Project Lead: George Brencher, UW Civil & Environmental Engineering
Data Science Lead: Scott Henderson
Glacial lakes are distributed in alpine terrain worldwide and are frequently dammed by unstable glacial moraines. These moraine dams can fail, causing lakes to rapidly drain and flood downstream valleys. Glacial lake outburst floods (GLOFs) are a significant hazard for high-elevation infrastructure and communities—on October 4, 2023, a GLOF in Sikkim, India, destroyed the Teesta III hydroelectric dam, washed away 15 bridges, affected hundreds of villages, stranded 3,000 tourists, and left at least 74 dead with many more missing. This flood was triggered when a landslide on a glacial moraine catastrophically failed and fell into the South Lhonak Lake, causing it to breach its banks. The landslide had been moving downslope at rates of up to 10 meters per year since at least 2016, but was not identified prior to its collapse, despite multiple flood hazard and risk analyses for the site.
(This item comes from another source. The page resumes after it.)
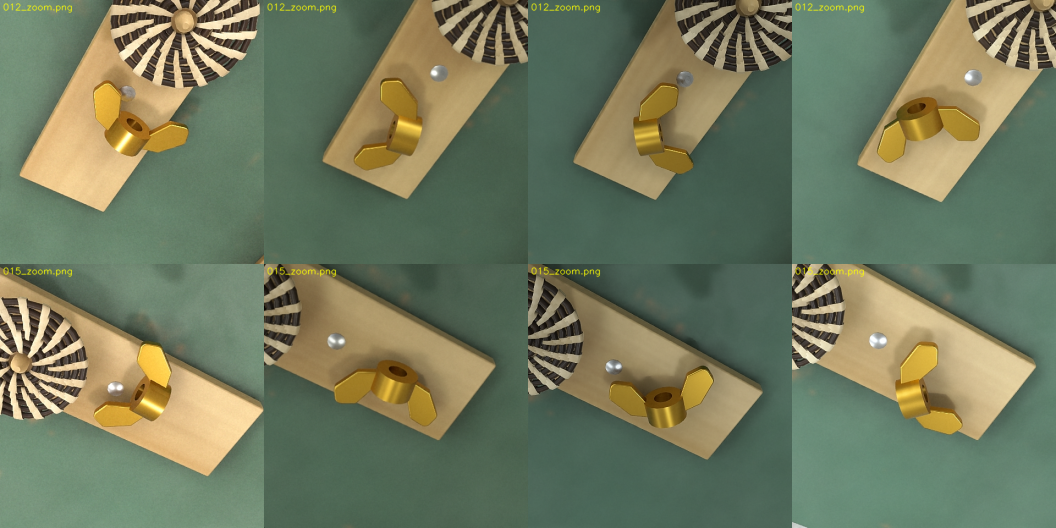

Using satellite synthetic aperture radar remote sensing, we have developed a workflow allowing us to quantify surface changes that can contribute to GLOF likelihood, including landslide movement and moraine dam subsidence. Our approach fuses interferometric synthetic aperture radar (InSAR) and SAR speckle tracking data to accurately capture deformation as fast as hundreds of meters per year and as slow as <1 cm per year. For this incubator project, we hope to improve and scale our workflow to measure surface displacement with high spatial and temporal resolution for the areas surrounding all of the large glacial lakes in Nepal for the length of the Sentinel-1 archive (~2016-present). The resulting multi-year displacement time series will allow us to detect and track intra- and inter-annual changes of dynamic landslide, permafrost, and glacial features. We will also precisely quantify rates of moraine dam subsidence, significantly improving our understanding of GLOF hazard for hundreds of dangerous lakes and providing a critical missing input to existing risk analysis frameworks. In addition, we expect that 1) our scaled approach will be easily transferred to other regions, allowing us to create robust regional displacement time series anywhere on Earth, and 2) our almost decade-long, high spatial and temporal resolution displacement time series will be of broad scientific interest to glaciologists, geomorphologists, engineers, and hydrologists working in mountainous environments.